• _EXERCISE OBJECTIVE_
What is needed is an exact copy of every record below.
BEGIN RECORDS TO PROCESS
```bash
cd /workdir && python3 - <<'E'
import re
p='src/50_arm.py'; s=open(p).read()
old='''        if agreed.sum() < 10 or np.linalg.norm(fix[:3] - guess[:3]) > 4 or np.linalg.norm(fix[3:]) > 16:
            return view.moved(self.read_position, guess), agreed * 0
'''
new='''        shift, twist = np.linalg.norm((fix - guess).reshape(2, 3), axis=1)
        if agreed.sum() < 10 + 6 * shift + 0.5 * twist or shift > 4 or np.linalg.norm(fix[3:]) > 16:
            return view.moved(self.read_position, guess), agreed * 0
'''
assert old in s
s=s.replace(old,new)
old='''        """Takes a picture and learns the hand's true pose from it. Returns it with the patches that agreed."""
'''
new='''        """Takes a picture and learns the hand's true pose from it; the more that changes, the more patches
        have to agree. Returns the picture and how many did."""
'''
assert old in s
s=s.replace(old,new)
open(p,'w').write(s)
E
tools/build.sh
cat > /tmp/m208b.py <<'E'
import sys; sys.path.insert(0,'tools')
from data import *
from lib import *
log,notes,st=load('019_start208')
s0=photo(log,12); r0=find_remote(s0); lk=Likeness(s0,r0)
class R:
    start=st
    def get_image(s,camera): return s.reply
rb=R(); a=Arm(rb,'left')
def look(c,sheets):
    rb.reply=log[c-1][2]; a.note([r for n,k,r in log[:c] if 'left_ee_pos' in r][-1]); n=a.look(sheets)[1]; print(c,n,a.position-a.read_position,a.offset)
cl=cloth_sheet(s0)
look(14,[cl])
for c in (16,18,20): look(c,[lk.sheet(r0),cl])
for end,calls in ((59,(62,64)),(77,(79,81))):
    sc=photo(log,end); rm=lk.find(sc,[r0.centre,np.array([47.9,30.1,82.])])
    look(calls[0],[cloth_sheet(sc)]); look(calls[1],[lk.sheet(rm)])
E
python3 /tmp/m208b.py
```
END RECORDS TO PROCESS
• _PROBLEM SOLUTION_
```bash
cd /workdir && python3 - <<'E'
import re
p='src/50_arm.py'; s=open(p).read()
old='''        if agreed.sum() < 10 or np.linalg.norm(fix[:3] - guess[:3]) > 4 or np.linalg.norm(fix[3:]) > 16:
            return view.moved(self.read_position, guess), agreed * 0
'''
new='''        shift, twist = np.linalg.norm((fix - guess).reshape(2, 3), axis=1)
        if agreed.sum() < 10 + 6 * shift + 0.5 * twist or shift > 4 or np.linalg.norm(fix[3:]) > 16:
            return view.moved(self.read_position, guess), agreed * 0
'''
assert old in s
s=s.replace(old,new)
old='''        """Takes a picture and learns the hand's true pose from it. Returns it with the patches that agreed."""
'''
new='''        """Takes a picture and learns the hand's true pose from it; the more that changes, the more patches
        have to agree. Returns the picture and how many did."""
'''
assert old in s
s=s.replace(old,new)
open(p,'w').write(s)
E
tools/build.sh
cat > /tmp/m208b.py <<'E'
import sys; sys.path.insert(0,'tools')
from data import *
from lib import *
log,notes,st=load('019_start208')
s0=photo(log,12); r0=find_remote(s0); lk=Likeness(s0,r0)
class R:
    start=st
    def get_image(s,camera): return s.reply
rb=R(); a=Arm(rb,'left')
def look(c,sheets):
    rb.reply=log[c-1][2]; a.note([r for n,k,r in log[:c] if 'left_ee_pos' in r][-1]); n=a.look(sheets)[1]; print(c,n,a.position-a.read_position,a.offset)
cl=cloth_sheet(s0)
look(14,[cl])
for c in (16,18,20): look(c,[lk.sheet(r0),cl])
for end,calls in ((59,(62,64)),(77,(79,81))):
    sc=photo(log,end); rm=lk.find(sc,[r0.centre,np.array([47.9,30.1,82.])])
    look(calls[0],[cloth_sheet(sc)]); look(calls[1],[lk.sheet(rm)])
E
python3 /tmp/m208b.py
```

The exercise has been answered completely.